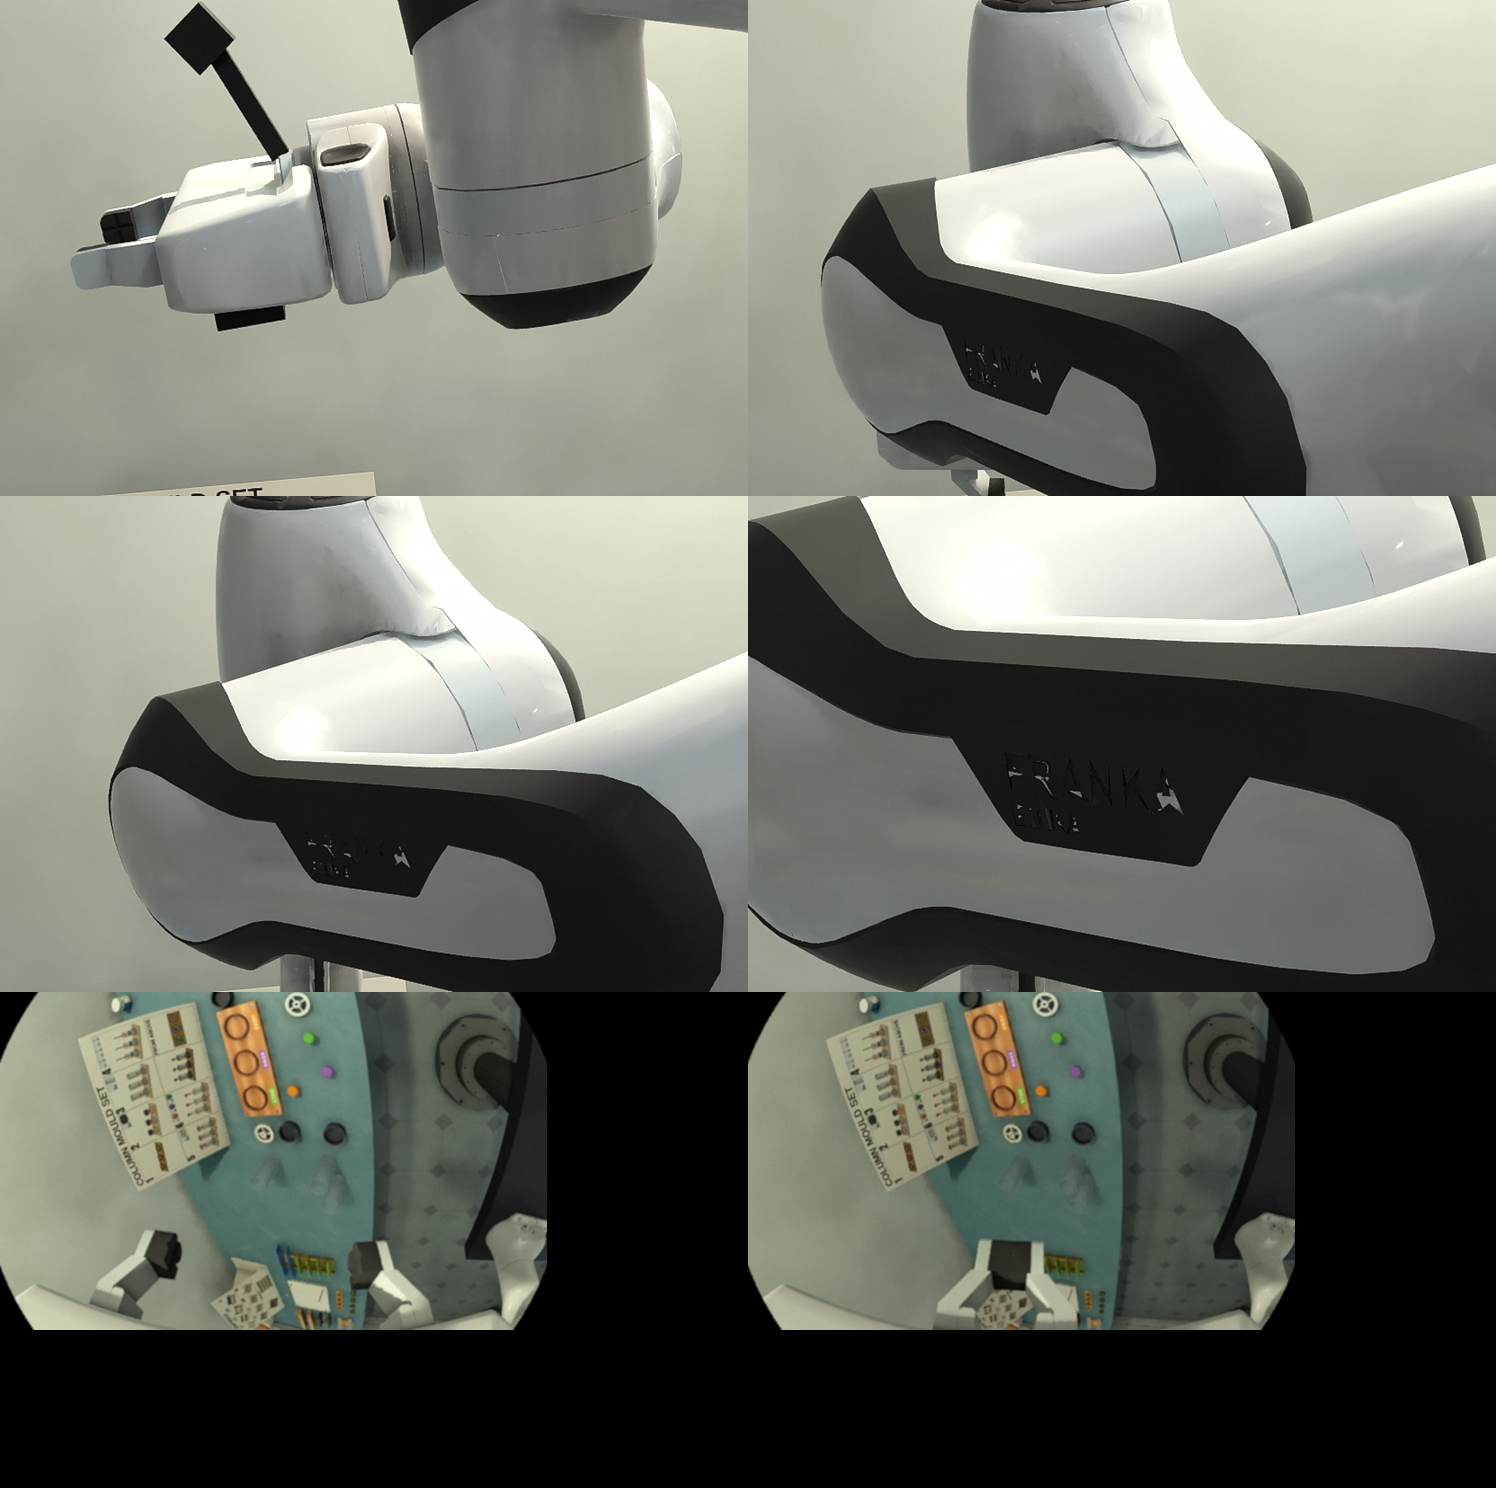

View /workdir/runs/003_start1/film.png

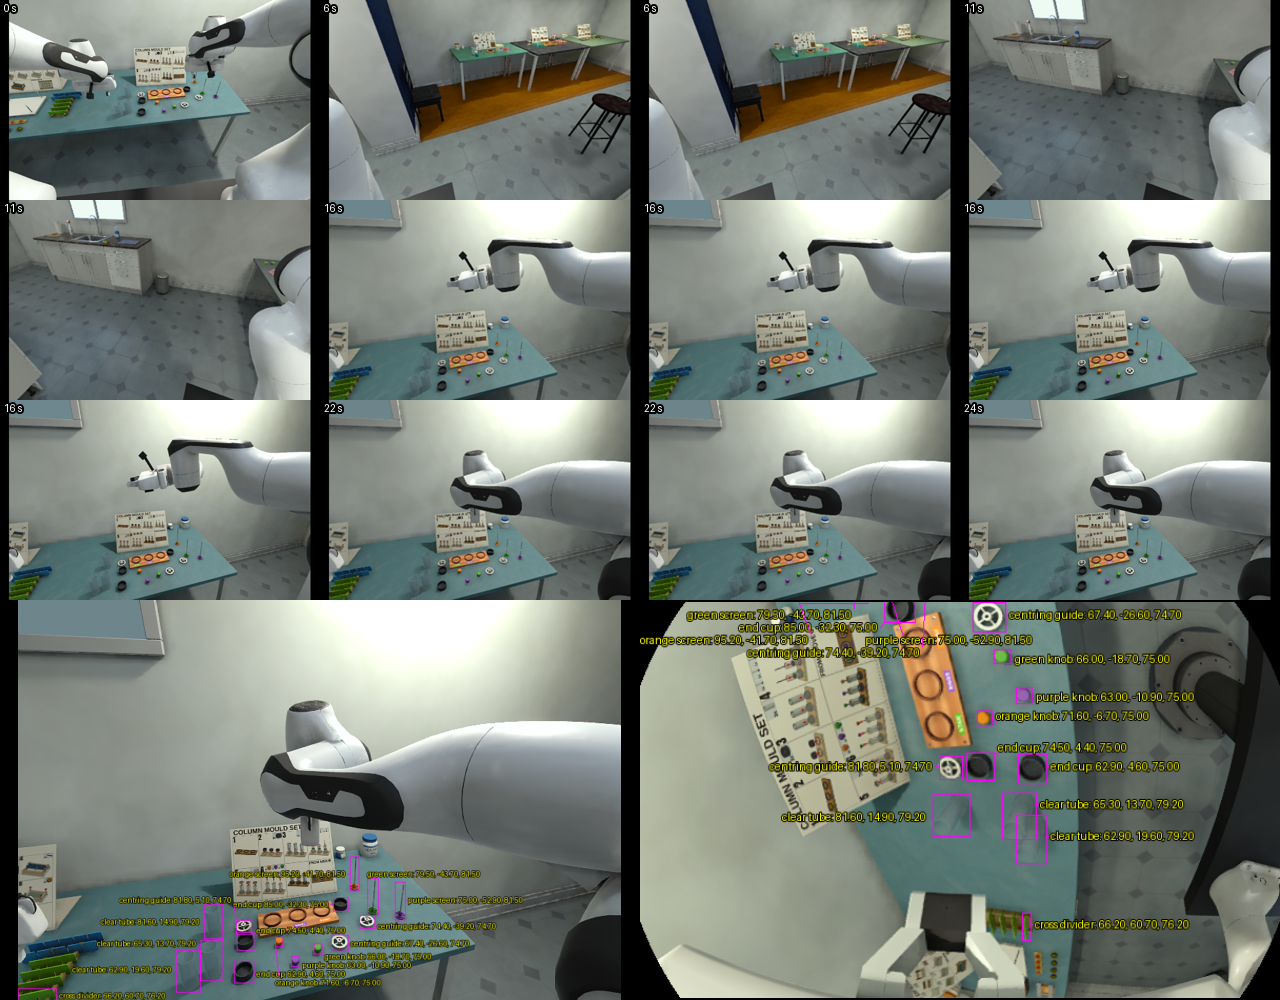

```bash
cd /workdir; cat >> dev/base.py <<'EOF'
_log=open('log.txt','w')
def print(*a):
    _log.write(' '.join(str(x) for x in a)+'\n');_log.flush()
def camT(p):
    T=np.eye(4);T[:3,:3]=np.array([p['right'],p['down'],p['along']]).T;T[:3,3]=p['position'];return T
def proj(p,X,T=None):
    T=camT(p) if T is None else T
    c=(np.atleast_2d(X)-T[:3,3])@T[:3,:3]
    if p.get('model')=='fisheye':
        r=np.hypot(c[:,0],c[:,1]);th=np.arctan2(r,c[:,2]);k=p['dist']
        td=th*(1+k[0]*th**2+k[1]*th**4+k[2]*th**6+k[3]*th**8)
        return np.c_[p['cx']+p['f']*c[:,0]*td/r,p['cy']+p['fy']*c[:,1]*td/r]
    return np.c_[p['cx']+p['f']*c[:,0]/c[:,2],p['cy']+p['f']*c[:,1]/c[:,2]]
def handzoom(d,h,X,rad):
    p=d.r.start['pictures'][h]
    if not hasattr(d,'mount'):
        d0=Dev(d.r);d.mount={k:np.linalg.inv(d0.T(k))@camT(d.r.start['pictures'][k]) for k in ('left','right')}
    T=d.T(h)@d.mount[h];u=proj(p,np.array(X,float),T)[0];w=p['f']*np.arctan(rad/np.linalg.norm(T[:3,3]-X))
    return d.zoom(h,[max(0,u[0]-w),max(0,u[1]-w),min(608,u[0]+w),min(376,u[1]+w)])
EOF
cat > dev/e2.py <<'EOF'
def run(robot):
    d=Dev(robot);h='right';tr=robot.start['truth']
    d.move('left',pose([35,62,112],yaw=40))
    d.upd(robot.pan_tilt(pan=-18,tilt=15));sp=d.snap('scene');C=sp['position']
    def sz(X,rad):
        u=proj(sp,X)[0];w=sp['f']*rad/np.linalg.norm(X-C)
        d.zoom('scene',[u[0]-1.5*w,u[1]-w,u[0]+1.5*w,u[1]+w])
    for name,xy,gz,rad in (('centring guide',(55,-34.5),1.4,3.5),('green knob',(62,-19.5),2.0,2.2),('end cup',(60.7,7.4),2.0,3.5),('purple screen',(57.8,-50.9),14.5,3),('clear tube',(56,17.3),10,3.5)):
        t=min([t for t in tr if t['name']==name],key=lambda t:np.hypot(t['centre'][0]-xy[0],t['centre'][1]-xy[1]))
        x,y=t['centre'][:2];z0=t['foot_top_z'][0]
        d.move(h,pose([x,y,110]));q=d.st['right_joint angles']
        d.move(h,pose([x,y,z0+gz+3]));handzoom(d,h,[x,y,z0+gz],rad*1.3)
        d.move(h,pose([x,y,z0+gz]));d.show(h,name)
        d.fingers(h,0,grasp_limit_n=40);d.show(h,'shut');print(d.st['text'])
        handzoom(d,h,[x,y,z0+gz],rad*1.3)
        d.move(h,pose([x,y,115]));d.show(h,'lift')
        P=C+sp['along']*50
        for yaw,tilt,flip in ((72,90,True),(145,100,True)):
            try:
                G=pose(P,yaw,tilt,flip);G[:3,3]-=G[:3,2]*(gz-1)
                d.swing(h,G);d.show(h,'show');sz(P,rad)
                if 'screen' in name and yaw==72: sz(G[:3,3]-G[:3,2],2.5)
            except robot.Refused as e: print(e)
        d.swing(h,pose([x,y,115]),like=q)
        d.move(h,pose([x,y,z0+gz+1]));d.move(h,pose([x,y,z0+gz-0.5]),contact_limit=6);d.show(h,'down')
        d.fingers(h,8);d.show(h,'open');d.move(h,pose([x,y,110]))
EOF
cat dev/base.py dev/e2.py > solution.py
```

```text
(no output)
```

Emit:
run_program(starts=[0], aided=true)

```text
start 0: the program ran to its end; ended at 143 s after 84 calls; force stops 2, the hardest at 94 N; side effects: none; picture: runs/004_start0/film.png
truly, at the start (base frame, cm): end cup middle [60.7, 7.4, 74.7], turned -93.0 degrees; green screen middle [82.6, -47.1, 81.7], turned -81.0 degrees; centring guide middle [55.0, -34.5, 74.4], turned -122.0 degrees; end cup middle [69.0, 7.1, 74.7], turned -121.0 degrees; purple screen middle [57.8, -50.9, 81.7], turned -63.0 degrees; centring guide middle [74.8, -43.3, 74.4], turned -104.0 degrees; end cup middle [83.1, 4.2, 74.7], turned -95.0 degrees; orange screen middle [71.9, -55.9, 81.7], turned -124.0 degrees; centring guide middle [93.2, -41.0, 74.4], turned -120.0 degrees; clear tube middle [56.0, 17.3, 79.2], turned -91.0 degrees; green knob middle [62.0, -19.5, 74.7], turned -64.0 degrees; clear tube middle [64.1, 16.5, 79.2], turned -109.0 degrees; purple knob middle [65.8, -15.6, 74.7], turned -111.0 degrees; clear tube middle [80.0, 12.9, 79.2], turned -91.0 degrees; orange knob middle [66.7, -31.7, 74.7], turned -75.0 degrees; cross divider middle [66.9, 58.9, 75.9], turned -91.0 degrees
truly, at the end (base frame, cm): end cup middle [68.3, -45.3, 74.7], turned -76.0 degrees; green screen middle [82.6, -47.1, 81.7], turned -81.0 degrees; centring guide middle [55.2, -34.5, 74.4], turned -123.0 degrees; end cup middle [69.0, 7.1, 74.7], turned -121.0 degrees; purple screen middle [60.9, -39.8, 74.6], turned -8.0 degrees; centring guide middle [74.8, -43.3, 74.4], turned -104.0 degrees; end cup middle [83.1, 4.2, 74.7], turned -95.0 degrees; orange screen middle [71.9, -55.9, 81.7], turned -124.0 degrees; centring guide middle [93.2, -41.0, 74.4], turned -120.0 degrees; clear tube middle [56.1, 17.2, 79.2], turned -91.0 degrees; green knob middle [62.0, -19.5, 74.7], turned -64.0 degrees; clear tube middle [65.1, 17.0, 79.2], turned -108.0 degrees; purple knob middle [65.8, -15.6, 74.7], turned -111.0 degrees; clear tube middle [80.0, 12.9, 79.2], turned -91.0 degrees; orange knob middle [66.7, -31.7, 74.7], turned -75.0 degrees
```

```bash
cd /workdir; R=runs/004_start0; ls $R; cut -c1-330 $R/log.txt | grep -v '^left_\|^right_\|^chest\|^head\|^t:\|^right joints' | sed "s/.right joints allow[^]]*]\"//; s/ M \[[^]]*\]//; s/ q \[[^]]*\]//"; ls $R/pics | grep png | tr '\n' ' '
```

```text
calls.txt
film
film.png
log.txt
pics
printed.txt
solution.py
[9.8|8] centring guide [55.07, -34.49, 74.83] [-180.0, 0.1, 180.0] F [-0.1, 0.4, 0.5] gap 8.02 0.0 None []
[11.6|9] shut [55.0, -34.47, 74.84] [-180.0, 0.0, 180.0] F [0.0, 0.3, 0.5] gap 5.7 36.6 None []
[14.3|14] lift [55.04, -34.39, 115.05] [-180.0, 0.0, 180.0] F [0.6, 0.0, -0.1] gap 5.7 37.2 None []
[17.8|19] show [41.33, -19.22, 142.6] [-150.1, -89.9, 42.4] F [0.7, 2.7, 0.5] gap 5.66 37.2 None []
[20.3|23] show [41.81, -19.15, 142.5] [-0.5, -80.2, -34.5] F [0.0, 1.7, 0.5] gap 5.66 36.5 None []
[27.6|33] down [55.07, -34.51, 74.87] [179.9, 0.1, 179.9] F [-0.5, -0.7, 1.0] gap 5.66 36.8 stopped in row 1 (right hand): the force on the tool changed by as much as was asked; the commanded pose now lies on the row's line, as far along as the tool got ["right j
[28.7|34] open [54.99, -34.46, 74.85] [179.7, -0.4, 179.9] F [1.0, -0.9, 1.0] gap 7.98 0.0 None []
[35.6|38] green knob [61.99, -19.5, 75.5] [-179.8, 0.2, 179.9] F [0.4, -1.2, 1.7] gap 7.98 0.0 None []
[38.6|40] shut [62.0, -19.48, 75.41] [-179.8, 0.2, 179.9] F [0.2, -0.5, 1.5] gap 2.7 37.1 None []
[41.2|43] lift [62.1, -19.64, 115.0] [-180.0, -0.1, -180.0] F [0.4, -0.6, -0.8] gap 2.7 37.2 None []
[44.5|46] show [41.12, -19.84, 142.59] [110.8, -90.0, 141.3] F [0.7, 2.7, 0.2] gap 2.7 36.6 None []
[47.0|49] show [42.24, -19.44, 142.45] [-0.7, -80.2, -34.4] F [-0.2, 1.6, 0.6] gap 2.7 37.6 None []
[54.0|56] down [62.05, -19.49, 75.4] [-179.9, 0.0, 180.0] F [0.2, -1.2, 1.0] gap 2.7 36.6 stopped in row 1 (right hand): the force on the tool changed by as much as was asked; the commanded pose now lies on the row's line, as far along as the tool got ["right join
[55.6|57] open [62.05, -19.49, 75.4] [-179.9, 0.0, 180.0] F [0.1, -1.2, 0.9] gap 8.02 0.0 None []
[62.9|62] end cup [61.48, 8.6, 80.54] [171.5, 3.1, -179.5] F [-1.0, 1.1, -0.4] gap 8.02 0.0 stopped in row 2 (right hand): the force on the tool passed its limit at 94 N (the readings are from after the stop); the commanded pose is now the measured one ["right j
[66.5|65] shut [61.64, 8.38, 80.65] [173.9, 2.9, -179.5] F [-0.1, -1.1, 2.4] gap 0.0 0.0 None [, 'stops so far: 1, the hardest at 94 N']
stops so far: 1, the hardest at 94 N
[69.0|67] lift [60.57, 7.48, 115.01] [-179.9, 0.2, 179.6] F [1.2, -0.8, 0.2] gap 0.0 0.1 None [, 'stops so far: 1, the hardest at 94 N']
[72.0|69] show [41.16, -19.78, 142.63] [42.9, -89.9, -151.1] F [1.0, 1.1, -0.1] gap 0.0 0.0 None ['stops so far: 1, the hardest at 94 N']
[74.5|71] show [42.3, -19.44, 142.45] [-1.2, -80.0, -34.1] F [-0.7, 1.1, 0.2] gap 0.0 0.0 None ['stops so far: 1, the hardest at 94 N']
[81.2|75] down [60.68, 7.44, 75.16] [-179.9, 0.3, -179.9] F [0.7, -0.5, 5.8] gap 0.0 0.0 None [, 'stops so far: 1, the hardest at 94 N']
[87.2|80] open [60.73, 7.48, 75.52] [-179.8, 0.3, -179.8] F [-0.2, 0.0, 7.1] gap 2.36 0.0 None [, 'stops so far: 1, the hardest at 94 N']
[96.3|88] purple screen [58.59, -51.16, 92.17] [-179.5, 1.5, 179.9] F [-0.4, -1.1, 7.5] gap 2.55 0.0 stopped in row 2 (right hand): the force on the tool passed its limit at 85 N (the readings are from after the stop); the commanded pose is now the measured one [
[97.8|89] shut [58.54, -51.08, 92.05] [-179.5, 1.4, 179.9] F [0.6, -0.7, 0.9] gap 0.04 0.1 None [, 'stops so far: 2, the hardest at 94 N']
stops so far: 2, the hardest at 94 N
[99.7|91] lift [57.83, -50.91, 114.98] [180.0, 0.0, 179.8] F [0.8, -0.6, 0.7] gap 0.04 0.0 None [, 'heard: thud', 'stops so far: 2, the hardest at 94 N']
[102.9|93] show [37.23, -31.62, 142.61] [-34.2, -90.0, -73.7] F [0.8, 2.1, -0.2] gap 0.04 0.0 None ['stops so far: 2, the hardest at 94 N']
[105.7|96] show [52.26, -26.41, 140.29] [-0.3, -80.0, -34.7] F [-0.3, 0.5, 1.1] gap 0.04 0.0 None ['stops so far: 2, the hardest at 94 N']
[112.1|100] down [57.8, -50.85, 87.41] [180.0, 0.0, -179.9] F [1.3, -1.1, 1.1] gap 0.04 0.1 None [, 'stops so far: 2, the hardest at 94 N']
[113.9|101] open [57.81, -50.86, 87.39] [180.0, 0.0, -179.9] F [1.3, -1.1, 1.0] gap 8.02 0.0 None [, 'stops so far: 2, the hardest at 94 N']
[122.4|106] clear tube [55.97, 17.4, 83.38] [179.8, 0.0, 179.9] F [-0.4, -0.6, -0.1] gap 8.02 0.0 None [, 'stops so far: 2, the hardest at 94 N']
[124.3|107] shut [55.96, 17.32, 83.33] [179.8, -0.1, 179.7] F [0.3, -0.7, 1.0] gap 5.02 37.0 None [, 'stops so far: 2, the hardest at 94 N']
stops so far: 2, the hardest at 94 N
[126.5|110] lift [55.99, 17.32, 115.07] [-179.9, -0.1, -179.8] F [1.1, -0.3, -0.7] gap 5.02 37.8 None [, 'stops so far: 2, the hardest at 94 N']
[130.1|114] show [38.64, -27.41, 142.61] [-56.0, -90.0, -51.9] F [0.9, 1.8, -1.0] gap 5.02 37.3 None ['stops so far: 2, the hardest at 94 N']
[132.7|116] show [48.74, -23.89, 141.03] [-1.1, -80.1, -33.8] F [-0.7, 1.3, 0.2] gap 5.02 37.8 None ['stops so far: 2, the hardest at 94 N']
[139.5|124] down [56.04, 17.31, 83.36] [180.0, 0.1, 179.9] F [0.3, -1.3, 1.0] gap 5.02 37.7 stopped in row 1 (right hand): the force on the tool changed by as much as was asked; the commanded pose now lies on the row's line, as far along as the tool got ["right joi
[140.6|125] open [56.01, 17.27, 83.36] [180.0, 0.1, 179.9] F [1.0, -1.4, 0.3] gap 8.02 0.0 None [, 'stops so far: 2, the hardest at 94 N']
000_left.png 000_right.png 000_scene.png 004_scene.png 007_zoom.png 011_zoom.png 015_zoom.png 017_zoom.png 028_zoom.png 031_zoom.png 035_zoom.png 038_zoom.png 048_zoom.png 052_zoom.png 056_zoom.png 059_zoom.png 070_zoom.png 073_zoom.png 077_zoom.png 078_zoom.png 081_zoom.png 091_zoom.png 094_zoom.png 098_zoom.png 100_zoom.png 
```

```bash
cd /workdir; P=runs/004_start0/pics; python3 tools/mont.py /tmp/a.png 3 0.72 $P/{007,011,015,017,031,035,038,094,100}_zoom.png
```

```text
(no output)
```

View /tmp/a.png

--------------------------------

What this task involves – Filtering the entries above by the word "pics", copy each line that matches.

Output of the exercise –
cd /workdir; R=runs/004_start0; ls $R; cut -c1-330 $R/log.txt | grep -v '^left_\|^right_\|^chest\|^head\|^t:\|^right joints' | sed "s/.right joints allow[^]]*]\"//; s/ M \[[^]]*\]//; s/ q \[[^]]*\]//"; ls $R/pics | grep png | tr '\n' ' '
pics
cd /workdir; P=runs/004_start0/pics; python3 tools/mont.py /tmp/a.png 3 0.72 $P/{007,011,015,017,031,035,038,094,100}_zoom.png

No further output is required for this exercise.